Startup and testing also recently got underway for four utility buildings that are part of the support infrastructure that make up the BOF on the vit plant site, containing 56 systems. The utility buildings include the anhydrous ammonia facility, former glass storage facility, chiller compressor building and steam plant building. All are scheduled to complete the startup phase within 2019. Bechtel promotes that once complete, the BOF will have a chilled water system that could cool 23,500 houses, a fuel oil storage that could fill the gas tanks of 11,500 cars and a compressed air system that could fill the Goodyear blimp in three minutes.

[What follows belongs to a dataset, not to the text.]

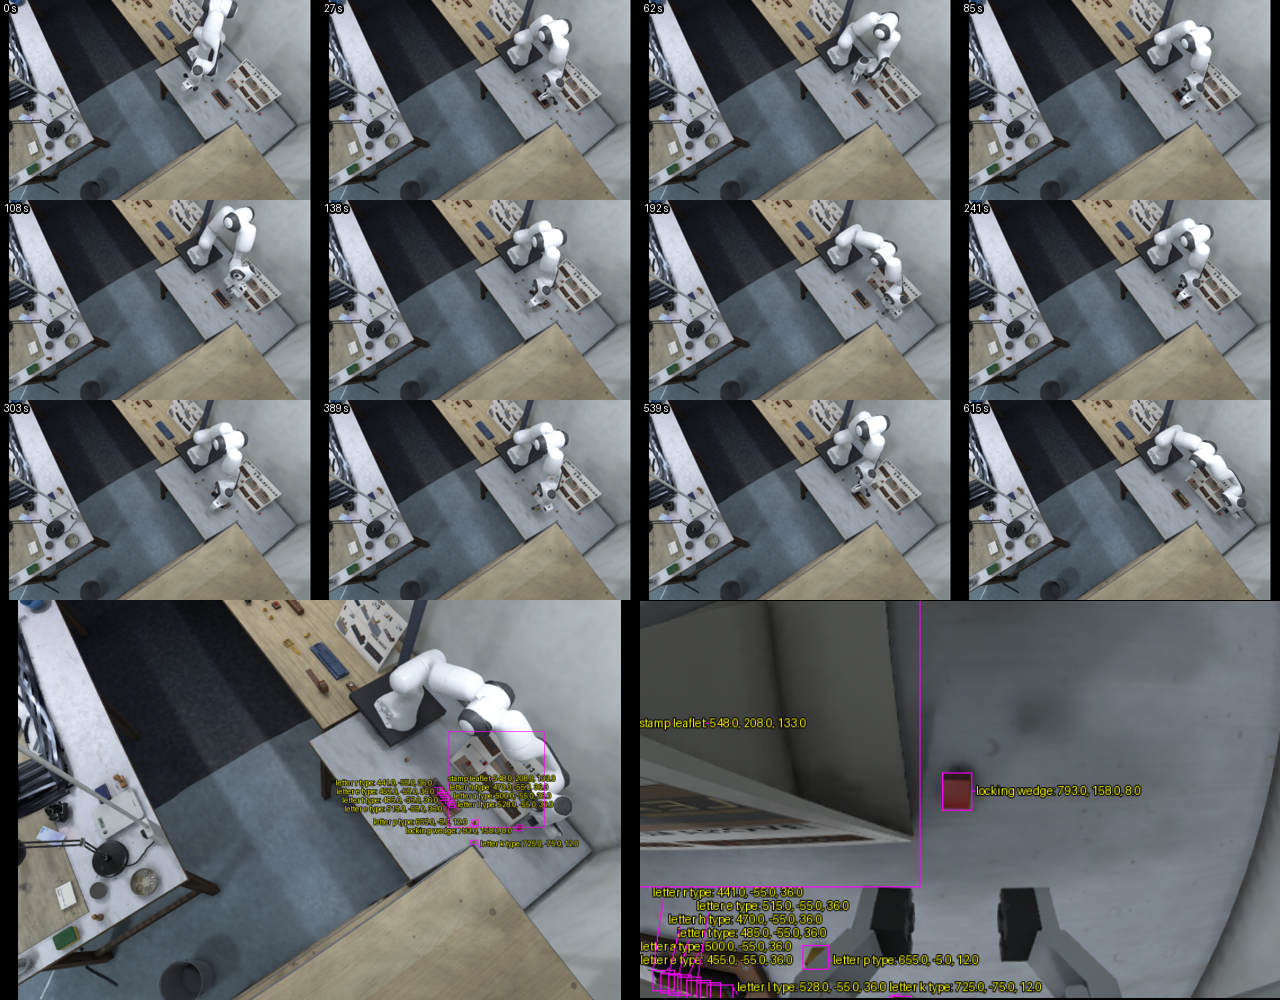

About half of the BOF systems are in the commissioning phase, another 24 are in the startup phase and the final five are preparing to be turned over from construction to startup.
When complete, the “first-of-a-kind project” will cover 65 acres and include four nuclear facilities covering pretreatment, the analytical laboratory, LAW facility and high-level waste facility, besides other operations and maintenance buildings, utilities and office space.
The footprint of the plant itself is equivalent to the size of 1.5 football fields and 12 stories high. Bechtel describes the vit plant as a “feat of engineering and construction at an unprecedented level,” making it the “largest undertaking of its kind and one of the Department of Energy’s most technically challenging cleanup projects.”